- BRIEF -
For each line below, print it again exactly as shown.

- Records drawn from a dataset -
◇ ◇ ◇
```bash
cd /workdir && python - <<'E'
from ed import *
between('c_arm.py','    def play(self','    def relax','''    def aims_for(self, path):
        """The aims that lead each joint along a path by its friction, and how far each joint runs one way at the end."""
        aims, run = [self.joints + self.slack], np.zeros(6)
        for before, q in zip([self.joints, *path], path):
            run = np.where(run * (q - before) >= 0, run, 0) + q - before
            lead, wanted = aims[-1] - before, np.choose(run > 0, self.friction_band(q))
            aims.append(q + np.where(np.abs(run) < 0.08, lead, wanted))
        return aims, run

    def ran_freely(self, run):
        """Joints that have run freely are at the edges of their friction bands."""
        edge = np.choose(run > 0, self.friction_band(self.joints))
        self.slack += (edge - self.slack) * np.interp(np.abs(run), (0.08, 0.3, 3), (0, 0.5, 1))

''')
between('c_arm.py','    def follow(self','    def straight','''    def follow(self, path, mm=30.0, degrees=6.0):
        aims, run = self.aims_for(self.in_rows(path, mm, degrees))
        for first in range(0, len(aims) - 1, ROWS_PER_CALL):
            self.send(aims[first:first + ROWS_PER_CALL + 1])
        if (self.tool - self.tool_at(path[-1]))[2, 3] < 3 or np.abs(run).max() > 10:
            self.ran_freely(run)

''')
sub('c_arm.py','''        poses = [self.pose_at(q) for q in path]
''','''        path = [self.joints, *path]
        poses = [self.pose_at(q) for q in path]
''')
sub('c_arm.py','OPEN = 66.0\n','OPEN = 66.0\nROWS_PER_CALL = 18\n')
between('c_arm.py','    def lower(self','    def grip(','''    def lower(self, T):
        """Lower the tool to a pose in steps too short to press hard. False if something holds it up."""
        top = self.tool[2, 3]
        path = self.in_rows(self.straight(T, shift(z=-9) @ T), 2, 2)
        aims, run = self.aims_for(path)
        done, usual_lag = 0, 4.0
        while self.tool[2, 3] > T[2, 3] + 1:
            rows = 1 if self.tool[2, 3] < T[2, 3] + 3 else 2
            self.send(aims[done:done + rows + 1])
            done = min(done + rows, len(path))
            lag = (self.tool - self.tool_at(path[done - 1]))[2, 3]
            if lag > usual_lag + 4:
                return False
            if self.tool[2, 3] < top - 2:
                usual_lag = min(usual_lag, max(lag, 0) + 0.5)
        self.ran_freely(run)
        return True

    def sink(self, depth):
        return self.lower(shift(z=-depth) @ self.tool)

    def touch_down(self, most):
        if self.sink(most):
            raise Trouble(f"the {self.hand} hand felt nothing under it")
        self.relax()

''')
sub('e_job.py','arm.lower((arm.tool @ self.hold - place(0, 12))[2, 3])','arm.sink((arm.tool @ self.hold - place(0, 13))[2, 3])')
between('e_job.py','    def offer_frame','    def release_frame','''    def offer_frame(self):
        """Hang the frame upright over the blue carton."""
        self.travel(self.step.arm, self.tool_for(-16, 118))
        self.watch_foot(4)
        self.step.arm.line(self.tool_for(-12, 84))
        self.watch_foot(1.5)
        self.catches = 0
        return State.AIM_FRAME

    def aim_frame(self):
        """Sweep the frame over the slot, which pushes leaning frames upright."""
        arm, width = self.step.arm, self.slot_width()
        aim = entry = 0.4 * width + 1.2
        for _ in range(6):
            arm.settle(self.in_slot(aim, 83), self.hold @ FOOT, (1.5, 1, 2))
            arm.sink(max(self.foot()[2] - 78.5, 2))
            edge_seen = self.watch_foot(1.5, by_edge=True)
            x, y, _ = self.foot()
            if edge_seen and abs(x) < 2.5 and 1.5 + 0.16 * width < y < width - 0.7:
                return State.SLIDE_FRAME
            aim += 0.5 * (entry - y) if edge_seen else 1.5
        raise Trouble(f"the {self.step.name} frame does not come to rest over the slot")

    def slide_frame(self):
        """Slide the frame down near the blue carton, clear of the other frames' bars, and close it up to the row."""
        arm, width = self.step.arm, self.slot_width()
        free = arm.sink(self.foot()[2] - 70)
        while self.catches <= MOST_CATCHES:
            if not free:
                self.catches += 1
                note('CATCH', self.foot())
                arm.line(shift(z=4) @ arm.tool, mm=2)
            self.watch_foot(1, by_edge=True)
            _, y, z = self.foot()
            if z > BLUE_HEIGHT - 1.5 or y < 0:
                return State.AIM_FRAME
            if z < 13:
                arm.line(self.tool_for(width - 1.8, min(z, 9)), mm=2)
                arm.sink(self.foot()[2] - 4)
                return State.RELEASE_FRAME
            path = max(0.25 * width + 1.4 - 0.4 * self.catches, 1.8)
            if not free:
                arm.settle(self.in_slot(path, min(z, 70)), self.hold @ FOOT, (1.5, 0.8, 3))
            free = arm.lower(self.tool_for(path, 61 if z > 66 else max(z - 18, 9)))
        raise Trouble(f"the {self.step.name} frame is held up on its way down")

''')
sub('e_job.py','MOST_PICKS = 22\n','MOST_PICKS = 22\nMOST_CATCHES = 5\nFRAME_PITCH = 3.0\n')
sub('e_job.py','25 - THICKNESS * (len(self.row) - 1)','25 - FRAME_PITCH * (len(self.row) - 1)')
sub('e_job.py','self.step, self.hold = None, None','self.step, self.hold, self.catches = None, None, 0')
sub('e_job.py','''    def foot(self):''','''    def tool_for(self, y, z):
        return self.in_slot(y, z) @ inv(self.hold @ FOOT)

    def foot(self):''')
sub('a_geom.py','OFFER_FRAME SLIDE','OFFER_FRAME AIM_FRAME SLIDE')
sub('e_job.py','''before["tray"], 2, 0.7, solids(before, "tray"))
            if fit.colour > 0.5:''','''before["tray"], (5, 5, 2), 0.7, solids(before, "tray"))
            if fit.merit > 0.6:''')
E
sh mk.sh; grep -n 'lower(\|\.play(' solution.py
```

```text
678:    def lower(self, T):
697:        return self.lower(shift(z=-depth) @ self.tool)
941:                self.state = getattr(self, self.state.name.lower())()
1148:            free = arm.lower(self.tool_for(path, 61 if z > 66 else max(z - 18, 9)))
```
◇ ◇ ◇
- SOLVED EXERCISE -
```bash
cd /workdir && python - <<'E'
from ed import *
between('c_arm.py','    def play(self','    def relax','''    def aims_for(self, path):
        """The aims that lead each joint along a path by its friction, and how far each joint runs one way at the end."""
        aims, run = [self.joints + self.slack], np.zeros(6)
        for before, q in zip([self.joints, *path], path):
            run = np.where(run * (q - before) >= 0, run, 0) + q - before
            lead, wanted = aims[-1] - before, np.choose(run > 0, self.friction_band(q))
            aims.append(q + np.where(np.abs(run) < 0.08, lead, wanted))
        return aims, run

    def ran_freely(self, run):
        """Joints that have run freely are at the edges of their friction bands."""
        edge = np.choose(run > 0, self.friction_band(self.joints))
        self.slack += (edge - self.slack) * np.interp(np.abs(run), (0.08, 0.3, 3), (0, 0.5, 1))

''')
between('c_arm.py','    def follow(self','    def straight','''    def follow(self, path, mm=30.0, degrees=6.0):
        aims, run = self.aims_for(self.in_rows(path, mm, degrees))
        for first in range(0, len(aims) - 1, ROWS_PER_CALL):
            self.send(aims[first:first + ROWS_PER_CALL + 1])
        if (self.tool - self.tool_at(path[-1]))[2, 3] < 3 or np.abs(run).max() > 10:
            self.ran_freely(run)

''')
sub('c_arm.py','''        poses = [self.pose_at(q) for q in path]
''','''        path = [self.joints, *path]
        poses = [self.pose_at(q) for q in path]
''')
sub('c_arm.py','OPEN = 66.0\n','OPEN = 66.0\nROWS_PER_CALL = 18\n')
between('c_arm.py','    def lower(self','    def grip(','''    def lower(self, T):
        """Lower the tool to a pose in steps too short to press hard. False if something holds it up."""
        top = self.tool[2, 3]
        path = self.in_rows(self.straight(T, shift(z=-9) @ T), 2, 2)
        aims, run = self.aims_for(path)
        done, usual_lag = 0, 4.0
        while self.tool[2, 3] > T[2, 3] + 1:
            rows = 1 if self.tool[2, 3] < T[2, 3] + 3 else 2
            self.send(aims[done:done + rows + 1])
            done = min(done + rows, len(path))
            lag = (self.tool - self.tool_at(path[done - 1]))[2, 3]
            if lag > usual_lag + 4:
                return False
            if self.tool[2, 3] < top - 2:
                usual_lag = min(usual_lag, max(lag, 0) + 0.5)
        self.ran_freely(run)
        return True

    def sink(self, depth):
        return self.lower(shift(z=-depth) @ self.tool)

    def touch_down(self, most):
        if self.sink(most):
            raise Trouble(f"the {self.hand} hand felt nothing under it")
        self.relax()

''')
sub('e_job.py','arm.lower((arm.tool @ self.hold - place(0, 12))[2, 3])','arm.sink((arm.tool @ self.hold - place(0, 13))[2, 3])')
between('e_job.py','    def offer_frame','    def release_frame','''    def offer_frame(self):
        """Hang the frame upright over the blue carton."""
        self.travel(self.step.arm, self.tool_for(-16, 118))
        self.watch_foot(4)
        self.step.arm.line(self.tool_for(-12, 84))
        self.watch_foot(1.5)
        self.catches = 0
        return State.AIM_FRAME

    def aim_frame(self):
        """Sweep the frame over the slot, which pushes leaning frames upright."""
        arm, width = self.step.arm, self.slot_width()
        aim = entry = 0.4 * width + 1.2
        for _ in range(6):
            arm.settle(self.in_slot(aim, 83), self.hold @ FOOT, (1.5, 1, 2))
            arm.sink(max(self.foot()[2] - 78.5, 2))
            edge_seen = self.watch_foot(1.5, by_edge=True)
            x, y, _ = self.foot()
            if edge_seen and abs(x) < 2.5 and 1.5 + 0.16 * width < y < width - 0.7:
                return State.SLIDE_FRAME
            aim += 0.5 * (entry - y) if edge_seen else 1.5
        raise Trouble(f"the {self.step.name} frame does not come to rest over the slot")

    def slide_frame(self):
        """Slide the frame down near the blue carton, clear of the other frames' bars, and close it up to the row."""
        arm, width = self.step.arm, self.slot_width()
        free = arm.sink(self.foot()[2] - 70)
        while self.catches <= MOST_CATCHES:
            if not free:
                self.catches += 1
                note('CATCH', self.foot())
                arm.line(shift(z=4) @ arm.tool, mm=2)
            self.watch_foot(1, by_edge=True)
            _, y, z = self.foot()
            if z > BLUE_HEIGHT - 1.5 or y < 0:
                return State.AIM_FRAME
            if z < 13:
                arm.line(self.tool_for(width - 1.8, min(z, 9)), mm=2)
                arm.sink(self.foot()[2] - 4)
                return State.RELEASE_FRAME
            path = max(0.25 * width + 1.4 - 0.4 * self.catches, 1.8)
            if not free:
                arm.settle(self.in_slot(path, min(z, 70)), self.hold @ FOOT, (1.5, 0.8, 3))
            free = arm.lower(self.tool_for(path, 61 if z > 66 else max(z - 18, 9)))
        raise Trouble(f"the {self.step.name} frame is held up on its way down")

''')
sub('e_job.py','MOST_PICKS = 22\n','MOST_PICKS = 22\nMOST_CATCHES = 5\nFRAME_PITCH = 3.0\n')
sub('e_job.py','25 - THICKNESS * (len(self.row) - 1)','25 - FRAME_PITCH * (len(self.row) - 1)')
sub('e_job.py','self.step, self.hold = None, None','self.step, self.hold, self.catches = None, None, 0')
sub('e_job.py','''    def foot(self):''','''    def tool_for(self, y, z):
        return self.in_slot(y, z) @ inv(self.hold @ FOOT)

    def foot(self):''')
sub('a_geom.py','OFFER_FRAME SLIDE','OFFER_FRAME AIM_FRAME SLIDE')
sub('e_job.py','''before["tray"], 2, 0.7, solids(before, "tray"))
            if fit.colour > 0.5:''','''before["tray"], (5, 5, 2), 0.7, solids(before, "tray"))
            if fit.merit > 0.6:''')
E
sh mk.sh; grep -n 'lower(\|\.play(' solution.py
```

```text
678:    def lower(self, T):
697:        return self.lower(shift(z=-depth) @ self.tool)
941:                self.state = getattr(self, self.state.name.lower())()
1148:            free = arm.lower(self.tool_for(path, 61 if z > 66 else max(z - 18, 9)))
```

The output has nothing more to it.